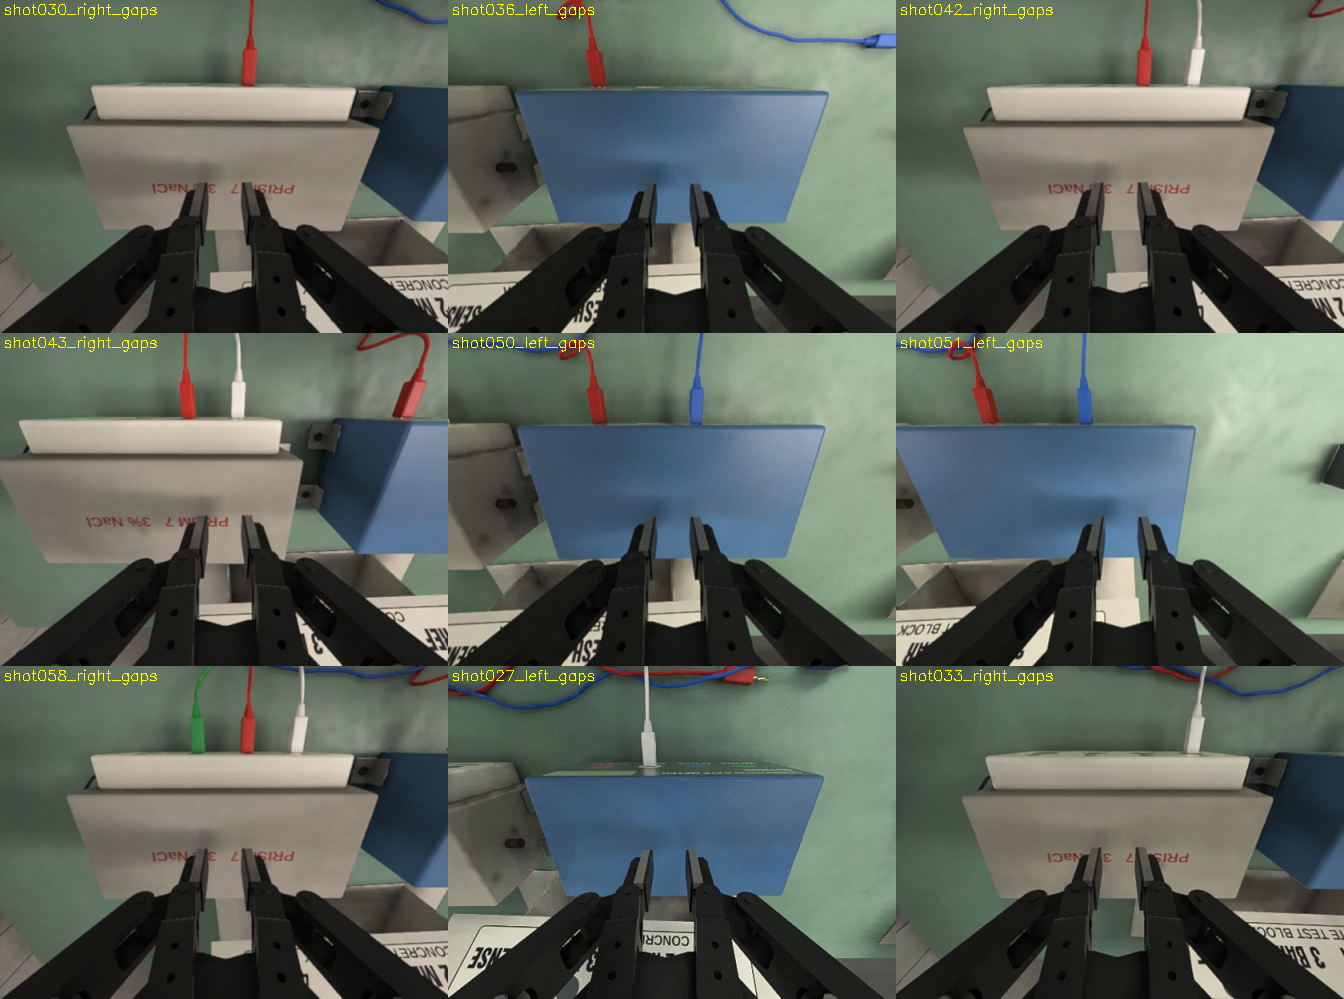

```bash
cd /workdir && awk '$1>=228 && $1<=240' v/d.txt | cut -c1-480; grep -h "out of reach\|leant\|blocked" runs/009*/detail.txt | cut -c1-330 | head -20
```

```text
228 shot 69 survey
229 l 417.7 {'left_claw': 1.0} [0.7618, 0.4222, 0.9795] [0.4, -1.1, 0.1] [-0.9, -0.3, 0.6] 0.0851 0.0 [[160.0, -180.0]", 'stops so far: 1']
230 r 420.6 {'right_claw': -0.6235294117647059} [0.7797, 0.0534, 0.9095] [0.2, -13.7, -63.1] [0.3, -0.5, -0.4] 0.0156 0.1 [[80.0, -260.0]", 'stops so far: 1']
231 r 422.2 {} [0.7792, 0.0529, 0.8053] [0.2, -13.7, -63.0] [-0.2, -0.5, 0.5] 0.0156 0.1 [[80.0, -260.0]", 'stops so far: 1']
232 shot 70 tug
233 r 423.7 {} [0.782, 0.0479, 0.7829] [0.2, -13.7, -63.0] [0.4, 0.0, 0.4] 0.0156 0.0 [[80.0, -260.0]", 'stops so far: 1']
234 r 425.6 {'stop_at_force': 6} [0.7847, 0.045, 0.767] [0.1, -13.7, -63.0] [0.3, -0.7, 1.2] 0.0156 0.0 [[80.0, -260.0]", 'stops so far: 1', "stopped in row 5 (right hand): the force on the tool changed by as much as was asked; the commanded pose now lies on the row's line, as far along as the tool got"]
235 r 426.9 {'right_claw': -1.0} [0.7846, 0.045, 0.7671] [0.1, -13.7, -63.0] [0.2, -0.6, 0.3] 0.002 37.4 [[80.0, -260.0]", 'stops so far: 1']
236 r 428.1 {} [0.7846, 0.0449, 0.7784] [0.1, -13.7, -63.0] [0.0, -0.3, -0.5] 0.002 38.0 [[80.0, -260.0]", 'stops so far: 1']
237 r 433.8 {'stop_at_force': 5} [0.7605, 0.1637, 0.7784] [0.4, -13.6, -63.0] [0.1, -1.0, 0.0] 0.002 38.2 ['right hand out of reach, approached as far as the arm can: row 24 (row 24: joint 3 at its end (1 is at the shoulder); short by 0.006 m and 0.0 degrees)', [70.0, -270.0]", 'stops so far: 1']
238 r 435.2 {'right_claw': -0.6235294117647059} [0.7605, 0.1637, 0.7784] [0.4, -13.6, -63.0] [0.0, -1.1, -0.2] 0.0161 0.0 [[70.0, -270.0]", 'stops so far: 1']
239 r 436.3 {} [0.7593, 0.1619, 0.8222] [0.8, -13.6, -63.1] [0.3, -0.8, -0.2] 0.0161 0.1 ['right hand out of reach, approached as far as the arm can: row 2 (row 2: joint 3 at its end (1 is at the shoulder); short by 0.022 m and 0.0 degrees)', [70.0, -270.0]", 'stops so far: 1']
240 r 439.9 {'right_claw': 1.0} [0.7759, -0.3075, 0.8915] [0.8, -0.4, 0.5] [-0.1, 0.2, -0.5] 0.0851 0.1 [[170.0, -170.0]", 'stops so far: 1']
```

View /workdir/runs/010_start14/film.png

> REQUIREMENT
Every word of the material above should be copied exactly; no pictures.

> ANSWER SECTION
```bash
cd /workdir && awk '$1>=228 && $1<=240' v/d.txt | cut -c1-480; grep -h "out of reach\|leant\|blocked" runs/009*/detail.txt | cut -c1-330 | head -20
```

```text
228 shot 69 survey
229 l 417.7 {'left_claw': 1.0} [0.7618, 0.4222, 0.9795] [0.4, -1.1, 0.1] [-0.9, -0.3, 0.6] 0.0851 0.0 [[160.0, -180.0]", 'stops so far: 1']
230 r 420.6 {'right_claw': -0.6235294117647059} [0.7797, 0.0534, 0.9095] [0.2, -13.7, -63.1] [0.3, -0.5, -0.4] 0.0156 0.1 [[80.0, -260.0]", 'stops so far: 1']
231 r 422.2 {} [0.7792, 0.0529, 0.8053] [0.2, -13.7, -63.0] [-0.2, -0.5, 0.5] 0.0156 0.1 [[80.0, -260.0]", 'stops so far: 1']
232 shot 70 tug
233 r 423.7 {} [0.782, 0.0479, 0.7829] [0.2, -13.7, -63.0] [0.4, 0.0, 0.4] 0.0156 0.0 [[80.0, -260.0]", 'stops so far: 1']
234 r 425.6 {'stop_at_force': 6} [0.7847, 0.045, 0.767] [0.1, -13.7, -63.0] [0.3, -0.7, 1.2] 0.0156 0.0 [[80.0, -260.0]", 'stops so far: 1', "stopped in row 5 (right hand): the force on the tool changed by as much as was asked; the commanded pose now lies on the row's line, as far along as the tool got"]
235 r 426.9 {'right_claw': -1.0} [0.7846, 0.045, 0.7671] [0.1, -13.7, -63.0] [0.2, -0.6, 0.3] 0.002 37.4 [[80.0, -260.0]", 'stops so far: 1']
236 r 428.1 {} [0.7846, 0.0449, 0.7784] [0.1, -13.7, -63.0] [0.0, -0.3, -0.5] 0.002 38.0 [[80.0, -260.0]", 'stops so far: 1']
237 r 433.8 {'stop_at_force': 5} [0.7605, 0.1637, 0.7784] [0.4, -13.6, -63.0] [0.1, -1.0, 0.0] 0.002 38.2 ['right hand out of reach, approached as far as the arm can: row 24 (row 24: joint 3 at its end (1 is at the shoulder); short by 0.006 m and 0.0 degrees)', [70.0, -270.0]", 'stops so far: 1']
238 r 435.2 {'right_claw': -0.6235294117647059} [0.7605, 0.1637, 0.7784] [0.4, -13.6, -63.0] [0.0, -1.1, -0.2] 0.0161 0.0 [[70.0, -270.0]", 'stops so far: 1']
239 r 436.3 {} [0.7593, 0.1619, 0.8222] [0.8, -13.6, -63.1] [0.3, -0.8, -0.2] 0.0161 0.1 ['right hand out of reach, approached as far as the arm can: row 2 (row 2: joint 3 at its end (1 is at the shoulder); short by 0.022 m and 0.0 degrees)', [70.0, -270.0]", 'stops so far: 1']
240 r 439.9 {'right_claw': 1.0} [0.7759, -0.3075, 0.8915] [0.8, -0.4, 0.5] [-0.1, 0.2, -0.5] 0.0851 0.1 [[170.0, -170.0]", 'stops so far: 1']
```

View /workdir/runs/010_start14/film.png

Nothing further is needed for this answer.